04.05.2018 - 20:00 Uhr
PullenreuthOberpfalz

Quellensanierung in Pullenreuth: Informationsbesuch aus Tschechien: Tiefe Einblicke fürs Nachbarland

Neugier kennt im positiven Sinne keine Grenzen. Zum Ausdruck kam dies bei der Visite einer etwa zehnköpfigen Delegation aus Eger in der Steinwaldkommune. Zentrales Thema dabei war die zum Teil schon abgeschlossene und noch laufende Quellensanierung. Vorrangig für die tschechische Besucher war, sich umfassend über den Umfang von Maßnahmen von Quellensanierung zu informieren.

Eine Delegation aus Eger informiert sich über den Umfang von Quellensanierungen. Bild: br
von Hubert BrendelProfil

An der Spitze der Delegation aus Eger stand Diplom-Ingenieur Steffen Zagermann als Vorstandsvorsitzender des kommunalen Wasserver- und Abwasserentsorgers Chevak. Dessen Versorgungsgebiet erstreckt sich bis nach Asch und Marienbad. Nach seinen Worten beabsichtigt das Unternehmen auch Quellensanierungsmaßnahmen vorzunehmen. Aus den Geschichtsbüchern ist zu entnehmen, dass die Stadt Eger auf königlichen Beschluss anno 1911 Wasser aus Quellen bei Waldsassen gewonnen hat.

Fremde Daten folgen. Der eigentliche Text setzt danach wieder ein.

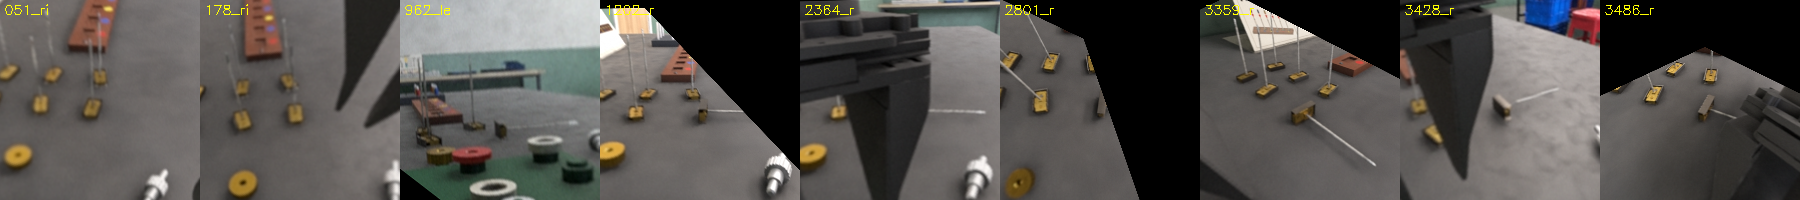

So lag es nahe, sich in der Steinwaldkommune über Quellensanierung zu informieren, wenngleich Max Wiederer, Sachgebietsleiter Wasserversorgung beim Wasserwirtschaftsamt Weiden sowie seine Kollegin, Geologin Beke Rosleff-Sörensen den Besuch "eingefädelt" hatten. Bürgermeister Hubert Kraus freut sich über das Interesse "eines großen Wasserversorgers" aus dem Nachbarland. Es blieb jedoch nicht nur bei Gesprächen, denn es wurde auch ein "tiefer Blick" gewährt.

Dazu nahm die Gruppe die bereits abgeschlossene Sanierung der "Hochwaldquelle 2" in Augenschein. Wiederer erläuterte, welche wasserrechtlichen Belange bei einer Quellensanierung zu berücksichtigen sind. Markus Münchmeier, Chef des gleichnamigen Ingenieurbüros in Erbendorf, erläuterte die Vorgehensweise und die Arbeitsschritte. Anschaulich verdeutlichte er dies anhand einer Bilderdokumentation, die bei der tschechischen Delegation großes Interesse fand.

Holger Dederl von der Baufirma Wilhelm Bauer in Erbendorf, die mit den Sanierungsmaßnahmen beauftragt ist, verwies darauf, dass der Einsatz von schweren Baumaschinen an hohen Anforderungen geknüpft sei. Unter anderem nannte er die strengen Vorgaben bei der Verwendung von Schmiermittel, wenn Bagger bei den Sanierungsmaßnahmen im Quellenbereich zum Einsatz kommen. Abgerundet wurde der Besuch mit der Besichtigung der begonnen Quellensanierung, mehrere 100 Meter von "Hochwaldquelle 2" entfernt.